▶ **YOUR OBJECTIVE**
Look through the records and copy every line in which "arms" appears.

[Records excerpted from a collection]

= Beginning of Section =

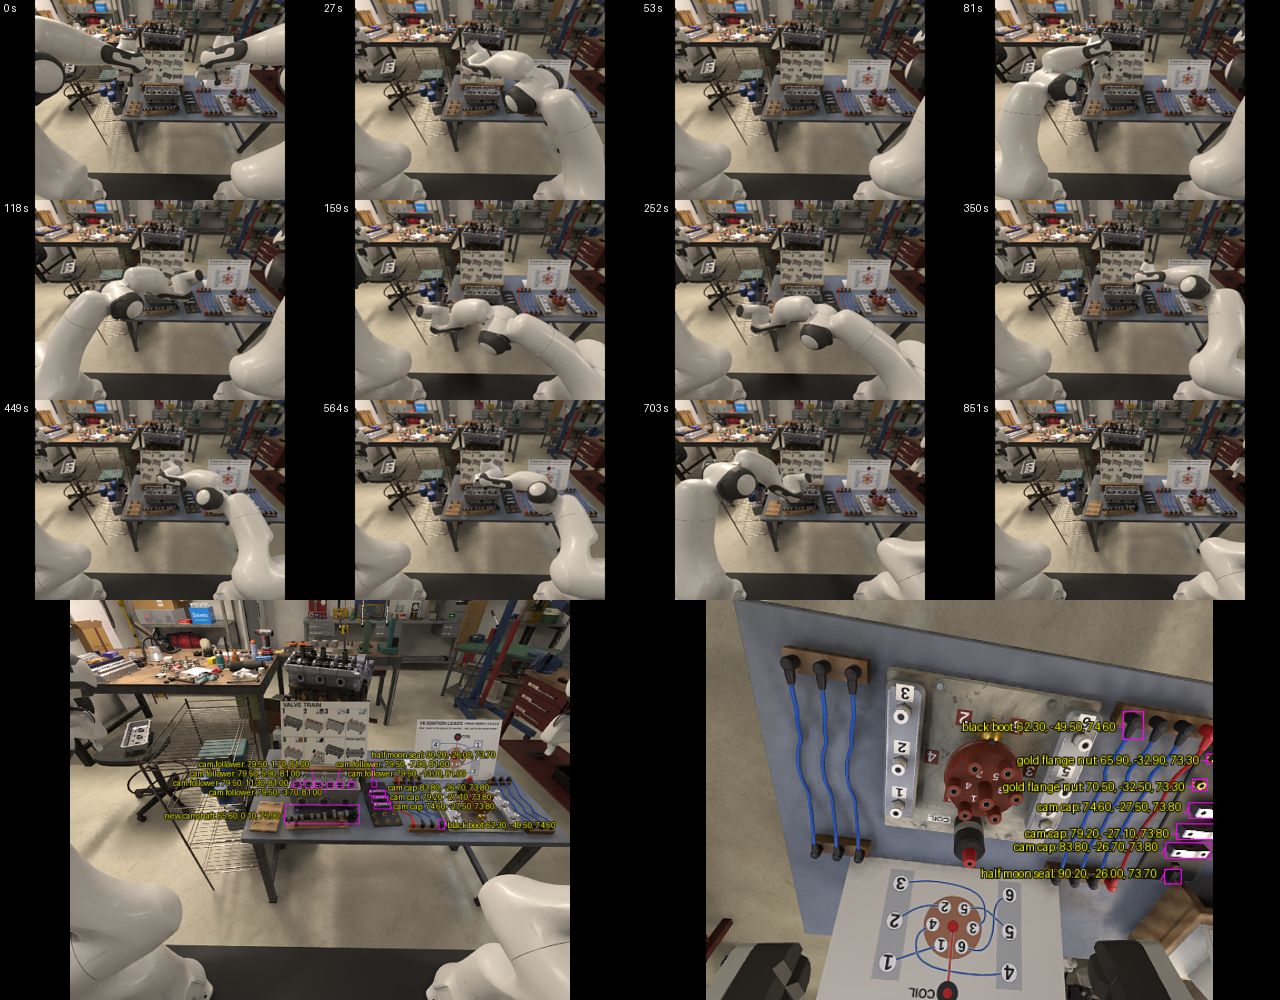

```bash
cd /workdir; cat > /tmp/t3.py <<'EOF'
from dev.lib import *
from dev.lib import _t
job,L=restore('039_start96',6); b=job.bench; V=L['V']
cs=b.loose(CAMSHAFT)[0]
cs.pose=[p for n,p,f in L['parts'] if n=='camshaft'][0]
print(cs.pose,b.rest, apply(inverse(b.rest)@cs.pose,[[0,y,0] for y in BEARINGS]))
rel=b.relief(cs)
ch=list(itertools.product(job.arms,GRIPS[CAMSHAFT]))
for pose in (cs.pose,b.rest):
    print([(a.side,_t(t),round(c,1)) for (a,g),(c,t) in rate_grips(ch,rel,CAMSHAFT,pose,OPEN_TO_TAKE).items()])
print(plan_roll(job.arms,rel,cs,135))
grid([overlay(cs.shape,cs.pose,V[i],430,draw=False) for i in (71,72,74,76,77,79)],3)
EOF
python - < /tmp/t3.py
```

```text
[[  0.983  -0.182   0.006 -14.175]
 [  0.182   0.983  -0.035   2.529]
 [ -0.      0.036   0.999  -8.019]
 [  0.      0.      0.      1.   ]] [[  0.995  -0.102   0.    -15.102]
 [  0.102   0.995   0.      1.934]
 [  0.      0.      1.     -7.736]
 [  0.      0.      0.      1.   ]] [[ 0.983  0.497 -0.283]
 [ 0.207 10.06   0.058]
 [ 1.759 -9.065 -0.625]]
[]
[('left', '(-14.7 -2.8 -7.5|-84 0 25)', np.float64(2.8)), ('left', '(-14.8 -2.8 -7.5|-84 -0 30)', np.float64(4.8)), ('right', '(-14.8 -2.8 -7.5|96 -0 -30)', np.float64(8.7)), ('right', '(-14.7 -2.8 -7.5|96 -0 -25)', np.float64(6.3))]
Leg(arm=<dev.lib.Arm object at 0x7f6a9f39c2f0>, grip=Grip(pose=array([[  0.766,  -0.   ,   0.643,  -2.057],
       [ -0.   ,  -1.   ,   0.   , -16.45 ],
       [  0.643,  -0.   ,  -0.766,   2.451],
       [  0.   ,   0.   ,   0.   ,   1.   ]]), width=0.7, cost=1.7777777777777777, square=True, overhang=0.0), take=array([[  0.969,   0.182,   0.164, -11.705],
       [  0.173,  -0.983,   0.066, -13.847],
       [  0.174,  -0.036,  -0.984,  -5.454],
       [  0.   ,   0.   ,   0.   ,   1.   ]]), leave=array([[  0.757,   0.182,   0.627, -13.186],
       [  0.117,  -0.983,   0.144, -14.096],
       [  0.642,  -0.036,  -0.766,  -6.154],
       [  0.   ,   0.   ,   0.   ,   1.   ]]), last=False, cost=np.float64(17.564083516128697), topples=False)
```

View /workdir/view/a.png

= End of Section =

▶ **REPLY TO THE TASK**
ch=list(itertools.product(job.arms,GRIPS[CAMSHAFT]))
print(plan_roll(job.arms,rel,cs,135))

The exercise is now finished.